Eddie Colon on the bass.

New Album

Back in the studio for the first time in seven years, the band members wanted to do something big. And with their new album, titled “El Gran Chantaje,” they do, as it features a range of styles larger than anything the band has attempted in the past.

Last year was supposed to be a transformative year for the band. The album was conceived and musicians were planning to fly in from around the world to contribute, plus PLC had a packed schedule of shows planned.

Then, COVID. “We had about 30 gigs booked in April, then everything shut down,” Mullin recalls. “Thirty gigs! At $1,000 a show at least, that’s money that could go a long way towards getting an album done.”

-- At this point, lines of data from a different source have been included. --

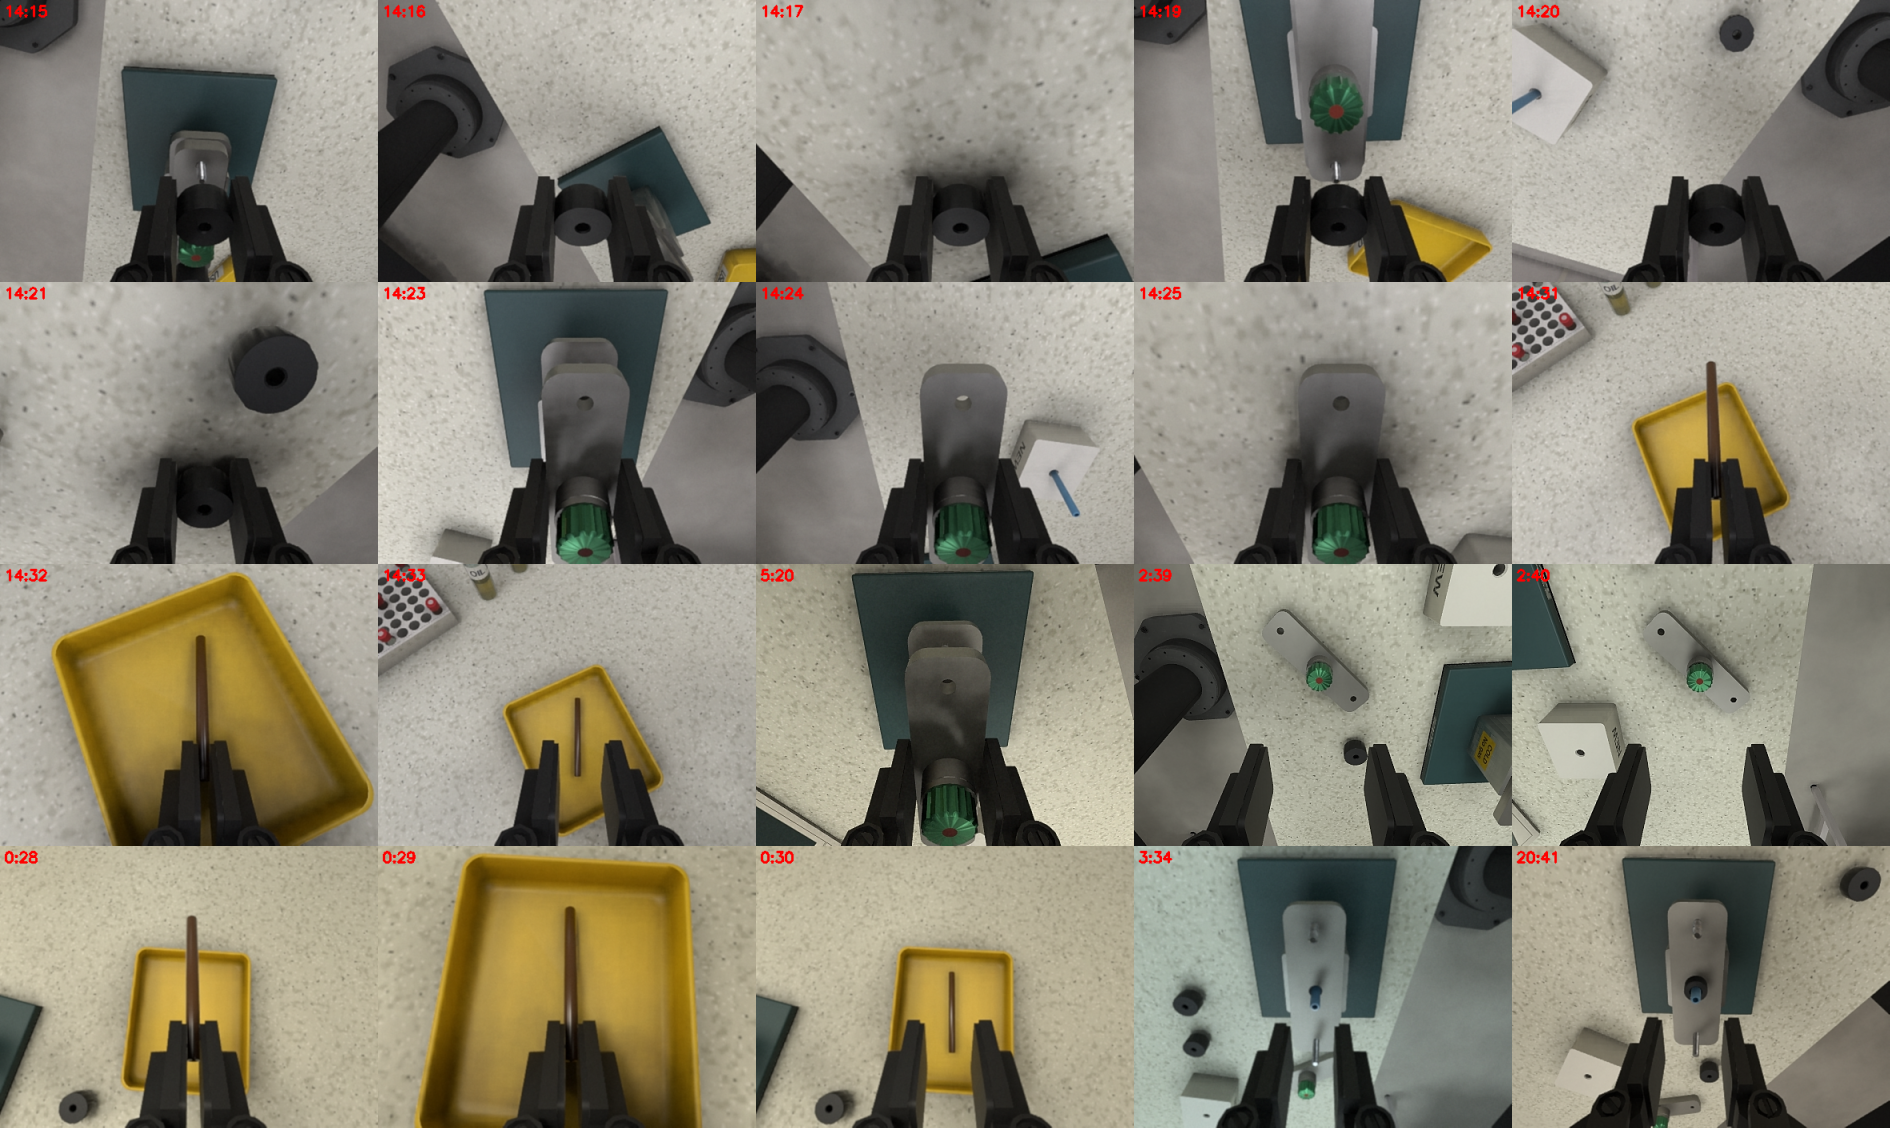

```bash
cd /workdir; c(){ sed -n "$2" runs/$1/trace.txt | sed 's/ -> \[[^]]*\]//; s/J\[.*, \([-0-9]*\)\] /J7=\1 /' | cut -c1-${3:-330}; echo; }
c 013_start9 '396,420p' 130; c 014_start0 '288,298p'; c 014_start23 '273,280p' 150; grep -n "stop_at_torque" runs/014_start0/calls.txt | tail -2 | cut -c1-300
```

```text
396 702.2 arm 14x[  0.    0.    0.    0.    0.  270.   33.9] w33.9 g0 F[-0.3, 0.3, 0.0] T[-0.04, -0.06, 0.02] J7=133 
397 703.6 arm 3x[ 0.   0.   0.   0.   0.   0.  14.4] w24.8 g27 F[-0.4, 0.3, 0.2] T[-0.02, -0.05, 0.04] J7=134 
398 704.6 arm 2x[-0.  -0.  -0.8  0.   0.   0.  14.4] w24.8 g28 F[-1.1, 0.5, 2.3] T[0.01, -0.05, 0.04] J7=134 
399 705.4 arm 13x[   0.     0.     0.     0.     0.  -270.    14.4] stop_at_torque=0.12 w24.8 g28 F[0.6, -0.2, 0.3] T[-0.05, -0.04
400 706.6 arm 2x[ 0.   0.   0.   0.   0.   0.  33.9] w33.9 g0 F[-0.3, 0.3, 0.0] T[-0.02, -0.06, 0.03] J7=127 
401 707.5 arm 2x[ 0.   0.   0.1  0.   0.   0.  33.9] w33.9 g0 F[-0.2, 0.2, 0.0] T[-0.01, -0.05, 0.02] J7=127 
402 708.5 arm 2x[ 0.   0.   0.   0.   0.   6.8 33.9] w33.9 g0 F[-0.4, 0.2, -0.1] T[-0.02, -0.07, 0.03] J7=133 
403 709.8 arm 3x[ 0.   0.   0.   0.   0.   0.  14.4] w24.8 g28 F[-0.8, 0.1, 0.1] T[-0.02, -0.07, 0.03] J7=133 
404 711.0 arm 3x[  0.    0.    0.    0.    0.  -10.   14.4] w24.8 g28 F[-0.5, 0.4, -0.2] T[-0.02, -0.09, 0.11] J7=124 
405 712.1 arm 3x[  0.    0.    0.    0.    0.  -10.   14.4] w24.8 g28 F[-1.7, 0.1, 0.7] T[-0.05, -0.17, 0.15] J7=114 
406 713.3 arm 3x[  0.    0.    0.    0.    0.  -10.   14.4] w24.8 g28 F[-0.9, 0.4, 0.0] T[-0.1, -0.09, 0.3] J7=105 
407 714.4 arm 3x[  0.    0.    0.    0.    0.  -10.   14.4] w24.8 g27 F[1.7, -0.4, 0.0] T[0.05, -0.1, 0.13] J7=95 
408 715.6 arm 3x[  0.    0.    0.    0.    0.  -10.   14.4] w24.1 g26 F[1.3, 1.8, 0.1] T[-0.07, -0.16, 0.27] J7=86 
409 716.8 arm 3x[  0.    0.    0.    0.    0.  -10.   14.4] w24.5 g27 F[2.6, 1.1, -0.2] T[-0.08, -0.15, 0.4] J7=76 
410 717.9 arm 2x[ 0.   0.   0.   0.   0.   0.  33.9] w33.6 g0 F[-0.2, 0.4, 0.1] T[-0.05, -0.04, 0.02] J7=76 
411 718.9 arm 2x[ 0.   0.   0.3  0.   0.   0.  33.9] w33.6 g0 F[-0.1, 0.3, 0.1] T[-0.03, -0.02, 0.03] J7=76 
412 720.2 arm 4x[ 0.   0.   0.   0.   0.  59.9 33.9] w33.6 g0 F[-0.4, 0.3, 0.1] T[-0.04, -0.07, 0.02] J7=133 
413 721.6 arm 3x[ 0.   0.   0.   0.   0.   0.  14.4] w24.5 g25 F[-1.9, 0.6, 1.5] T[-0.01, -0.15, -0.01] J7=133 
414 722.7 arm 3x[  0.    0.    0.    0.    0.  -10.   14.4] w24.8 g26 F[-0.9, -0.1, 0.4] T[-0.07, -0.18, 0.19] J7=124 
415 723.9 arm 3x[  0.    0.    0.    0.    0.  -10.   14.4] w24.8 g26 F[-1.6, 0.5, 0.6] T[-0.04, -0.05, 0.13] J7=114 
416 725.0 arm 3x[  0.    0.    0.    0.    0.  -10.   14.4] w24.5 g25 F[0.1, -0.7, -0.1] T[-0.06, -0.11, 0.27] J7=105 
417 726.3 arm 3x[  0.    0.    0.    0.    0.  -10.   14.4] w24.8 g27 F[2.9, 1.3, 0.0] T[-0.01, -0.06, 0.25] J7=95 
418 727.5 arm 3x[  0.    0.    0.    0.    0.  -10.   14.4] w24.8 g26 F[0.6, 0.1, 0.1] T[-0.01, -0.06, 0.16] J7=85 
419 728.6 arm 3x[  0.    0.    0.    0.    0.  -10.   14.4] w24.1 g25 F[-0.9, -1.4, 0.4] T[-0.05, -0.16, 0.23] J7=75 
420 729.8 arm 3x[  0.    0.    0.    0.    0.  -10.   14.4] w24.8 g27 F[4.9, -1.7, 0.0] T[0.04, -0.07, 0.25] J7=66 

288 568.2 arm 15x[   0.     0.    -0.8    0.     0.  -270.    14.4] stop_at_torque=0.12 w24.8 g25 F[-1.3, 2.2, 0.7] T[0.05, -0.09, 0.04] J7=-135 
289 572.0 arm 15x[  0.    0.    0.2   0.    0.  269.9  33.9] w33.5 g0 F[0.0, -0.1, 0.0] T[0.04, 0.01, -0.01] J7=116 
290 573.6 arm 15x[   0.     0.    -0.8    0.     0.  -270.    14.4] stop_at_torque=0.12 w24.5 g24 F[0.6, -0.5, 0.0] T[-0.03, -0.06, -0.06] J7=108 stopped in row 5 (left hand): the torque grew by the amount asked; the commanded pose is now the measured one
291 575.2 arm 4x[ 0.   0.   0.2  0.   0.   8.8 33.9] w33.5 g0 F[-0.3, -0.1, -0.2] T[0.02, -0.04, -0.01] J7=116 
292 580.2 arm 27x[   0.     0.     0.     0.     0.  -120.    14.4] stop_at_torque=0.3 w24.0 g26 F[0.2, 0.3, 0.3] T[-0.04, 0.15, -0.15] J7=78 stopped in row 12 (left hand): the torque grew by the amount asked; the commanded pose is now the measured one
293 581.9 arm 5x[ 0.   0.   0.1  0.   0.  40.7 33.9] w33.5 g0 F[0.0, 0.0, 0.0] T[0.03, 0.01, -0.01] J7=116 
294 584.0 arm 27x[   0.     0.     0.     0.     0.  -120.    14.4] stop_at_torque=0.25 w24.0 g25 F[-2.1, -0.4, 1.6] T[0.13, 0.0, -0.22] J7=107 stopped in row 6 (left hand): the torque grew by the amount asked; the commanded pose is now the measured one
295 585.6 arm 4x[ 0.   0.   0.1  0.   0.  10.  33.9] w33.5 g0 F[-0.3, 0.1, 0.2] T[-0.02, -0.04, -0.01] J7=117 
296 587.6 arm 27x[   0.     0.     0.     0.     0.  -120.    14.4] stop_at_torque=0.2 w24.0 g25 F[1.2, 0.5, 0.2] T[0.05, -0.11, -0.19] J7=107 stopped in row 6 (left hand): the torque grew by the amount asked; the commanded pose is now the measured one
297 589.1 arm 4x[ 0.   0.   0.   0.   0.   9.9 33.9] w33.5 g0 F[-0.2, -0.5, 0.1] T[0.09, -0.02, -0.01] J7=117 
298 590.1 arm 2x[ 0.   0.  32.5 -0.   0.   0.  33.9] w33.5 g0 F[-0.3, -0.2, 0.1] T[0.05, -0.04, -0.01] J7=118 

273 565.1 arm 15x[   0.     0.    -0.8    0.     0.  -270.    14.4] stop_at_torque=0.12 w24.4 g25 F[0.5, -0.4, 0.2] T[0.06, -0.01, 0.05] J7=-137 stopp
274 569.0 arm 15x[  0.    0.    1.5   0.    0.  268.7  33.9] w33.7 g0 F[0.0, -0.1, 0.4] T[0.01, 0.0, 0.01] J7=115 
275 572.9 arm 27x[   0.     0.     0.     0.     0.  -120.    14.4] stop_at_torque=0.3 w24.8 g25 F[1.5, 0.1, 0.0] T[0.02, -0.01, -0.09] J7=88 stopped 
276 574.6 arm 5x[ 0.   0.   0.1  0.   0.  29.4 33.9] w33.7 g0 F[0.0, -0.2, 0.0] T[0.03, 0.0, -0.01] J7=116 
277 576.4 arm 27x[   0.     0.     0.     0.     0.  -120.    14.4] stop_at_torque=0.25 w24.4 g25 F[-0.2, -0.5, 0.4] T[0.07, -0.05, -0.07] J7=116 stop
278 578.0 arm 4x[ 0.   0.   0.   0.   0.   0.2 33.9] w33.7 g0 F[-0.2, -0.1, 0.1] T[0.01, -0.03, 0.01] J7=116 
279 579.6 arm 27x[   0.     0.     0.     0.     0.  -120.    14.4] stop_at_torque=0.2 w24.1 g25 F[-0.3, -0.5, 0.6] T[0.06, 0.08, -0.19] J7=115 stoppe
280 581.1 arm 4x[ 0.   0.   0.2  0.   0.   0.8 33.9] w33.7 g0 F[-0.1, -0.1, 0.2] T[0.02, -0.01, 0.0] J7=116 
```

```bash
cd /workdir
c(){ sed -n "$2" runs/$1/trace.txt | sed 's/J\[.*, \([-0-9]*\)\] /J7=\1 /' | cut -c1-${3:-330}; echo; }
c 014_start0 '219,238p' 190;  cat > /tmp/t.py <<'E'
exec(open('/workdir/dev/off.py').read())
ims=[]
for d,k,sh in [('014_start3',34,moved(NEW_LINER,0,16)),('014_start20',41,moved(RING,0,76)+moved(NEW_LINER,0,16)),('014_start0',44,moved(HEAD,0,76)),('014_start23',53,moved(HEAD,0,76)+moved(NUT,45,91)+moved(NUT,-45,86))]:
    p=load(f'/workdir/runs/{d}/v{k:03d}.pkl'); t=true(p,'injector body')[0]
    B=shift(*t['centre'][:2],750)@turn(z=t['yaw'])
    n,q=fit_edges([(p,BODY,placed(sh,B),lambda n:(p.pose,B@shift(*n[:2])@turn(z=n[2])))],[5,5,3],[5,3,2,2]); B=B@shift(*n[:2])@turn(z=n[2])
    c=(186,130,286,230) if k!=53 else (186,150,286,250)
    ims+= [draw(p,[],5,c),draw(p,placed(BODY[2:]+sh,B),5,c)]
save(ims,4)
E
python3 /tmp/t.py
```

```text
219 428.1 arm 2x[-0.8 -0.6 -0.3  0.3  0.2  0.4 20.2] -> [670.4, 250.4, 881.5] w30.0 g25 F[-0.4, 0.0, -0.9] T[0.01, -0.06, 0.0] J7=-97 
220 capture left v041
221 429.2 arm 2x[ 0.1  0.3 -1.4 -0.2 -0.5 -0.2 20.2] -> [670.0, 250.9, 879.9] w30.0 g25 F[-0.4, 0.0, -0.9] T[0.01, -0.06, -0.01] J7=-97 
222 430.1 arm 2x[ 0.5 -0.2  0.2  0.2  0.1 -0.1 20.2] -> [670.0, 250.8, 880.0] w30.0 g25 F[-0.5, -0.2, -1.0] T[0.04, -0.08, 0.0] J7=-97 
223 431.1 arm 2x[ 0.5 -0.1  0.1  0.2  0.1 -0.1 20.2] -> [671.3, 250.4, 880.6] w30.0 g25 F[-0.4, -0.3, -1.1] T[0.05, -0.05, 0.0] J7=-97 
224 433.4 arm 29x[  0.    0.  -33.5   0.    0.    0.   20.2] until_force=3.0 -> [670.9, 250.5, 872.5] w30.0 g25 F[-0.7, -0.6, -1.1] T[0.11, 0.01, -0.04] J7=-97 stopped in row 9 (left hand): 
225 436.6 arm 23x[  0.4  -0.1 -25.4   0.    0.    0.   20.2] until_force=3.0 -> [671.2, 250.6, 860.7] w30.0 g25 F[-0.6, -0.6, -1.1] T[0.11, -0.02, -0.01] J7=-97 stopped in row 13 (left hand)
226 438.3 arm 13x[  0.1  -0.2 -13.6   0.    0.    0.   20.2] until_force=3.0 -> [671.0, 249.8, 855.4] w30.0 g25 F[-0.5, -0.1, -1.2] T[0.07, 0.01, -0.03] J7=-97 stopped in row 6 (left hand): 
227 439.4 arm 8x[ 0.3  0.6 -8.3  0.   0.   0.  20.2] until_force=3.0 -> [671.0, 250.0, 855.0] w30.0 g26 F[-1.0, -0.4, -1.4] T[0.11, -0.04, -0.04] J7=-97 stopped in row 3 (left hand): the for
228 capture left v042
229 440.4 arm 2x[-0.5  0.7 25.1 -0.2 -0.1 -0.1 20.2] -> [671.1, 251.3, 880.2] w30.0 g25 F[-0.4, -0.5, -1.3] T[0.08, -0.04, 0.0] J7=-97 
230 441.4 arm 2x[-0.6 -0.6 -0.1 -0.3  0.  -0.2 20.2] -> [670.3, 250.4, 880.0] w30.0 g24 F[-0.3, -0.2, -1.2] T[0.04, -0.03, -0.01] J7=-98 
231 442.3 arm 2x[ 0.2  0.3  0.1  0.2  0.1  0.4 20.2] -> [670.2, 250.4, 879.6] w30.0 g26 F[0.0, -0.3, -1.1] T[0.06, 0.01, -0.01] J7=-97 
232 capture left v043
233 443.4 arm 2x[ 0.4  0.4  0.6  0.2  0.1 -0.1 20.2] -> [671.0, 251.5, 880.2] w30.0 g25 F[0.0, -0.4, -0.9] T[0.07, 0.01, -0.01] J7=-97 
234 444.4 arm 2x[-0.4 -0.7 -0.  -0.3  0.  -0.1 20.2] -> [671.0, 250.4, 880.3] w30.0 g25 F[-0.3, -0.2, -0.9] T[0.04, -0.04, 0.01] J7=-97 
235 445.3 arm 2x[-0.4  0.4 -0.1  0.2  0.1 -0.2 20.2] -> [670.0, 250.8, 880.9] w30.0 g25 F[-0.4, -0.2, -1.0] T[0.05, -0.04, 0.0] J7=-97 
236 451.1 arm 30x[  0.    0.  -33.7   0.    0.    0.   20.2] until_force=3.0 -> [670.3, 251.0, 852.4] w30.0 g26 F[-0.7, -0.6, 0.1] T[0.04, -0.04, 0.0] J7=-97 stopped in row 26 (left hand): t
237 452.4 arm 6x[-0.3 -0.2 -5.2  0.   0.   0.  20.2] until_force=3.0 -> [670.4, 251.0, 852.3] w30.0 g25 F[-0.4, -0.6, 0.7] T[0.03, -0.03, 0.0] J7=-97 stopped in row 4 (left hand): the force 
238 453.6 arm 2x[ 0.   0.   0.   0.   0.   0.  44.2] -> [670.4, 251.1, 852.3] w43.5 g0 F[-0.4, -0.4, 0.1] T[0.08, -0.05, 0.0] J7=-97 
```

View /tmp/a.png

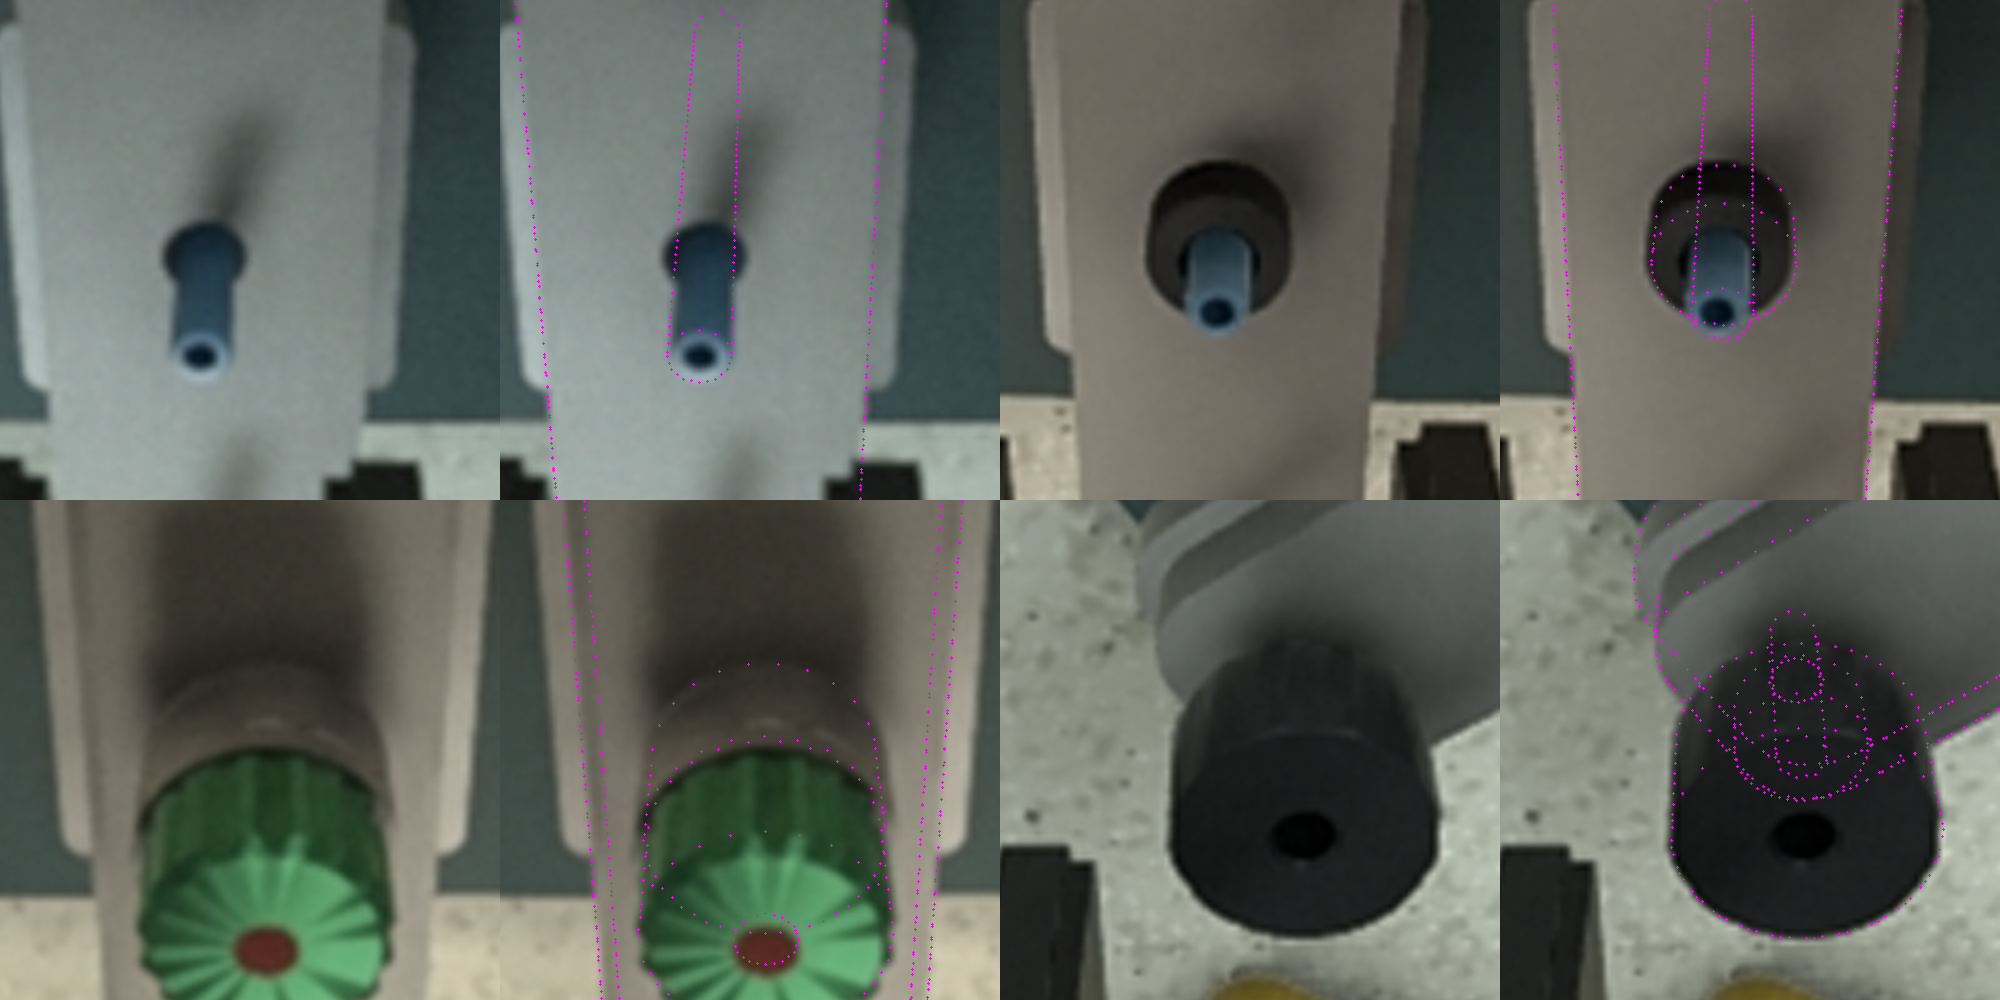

Mullin applied for and received a $10,000 grant from the Iowa Arts Council, which is covering the album’s production costs. Beyond that, members have been using every available moment to record, and guest musicians have been accommodated whenever schedules have allowed.

All of this has made the recording schedule more chaotic than planned, but PLC is making it work. They hope to release the album this spring and that venues can safely schedule shows by summer.

Whenever the album is ready and shows resume, their fans—new and old—are sure to be waiting. “PLC is one of the reasons why Des Moines is cool,” says Amner Martinez, co-founder of the Latino Arts Initiative. “They bring us what we would only be able to get in a big city. We shouldn’t take them for granted.”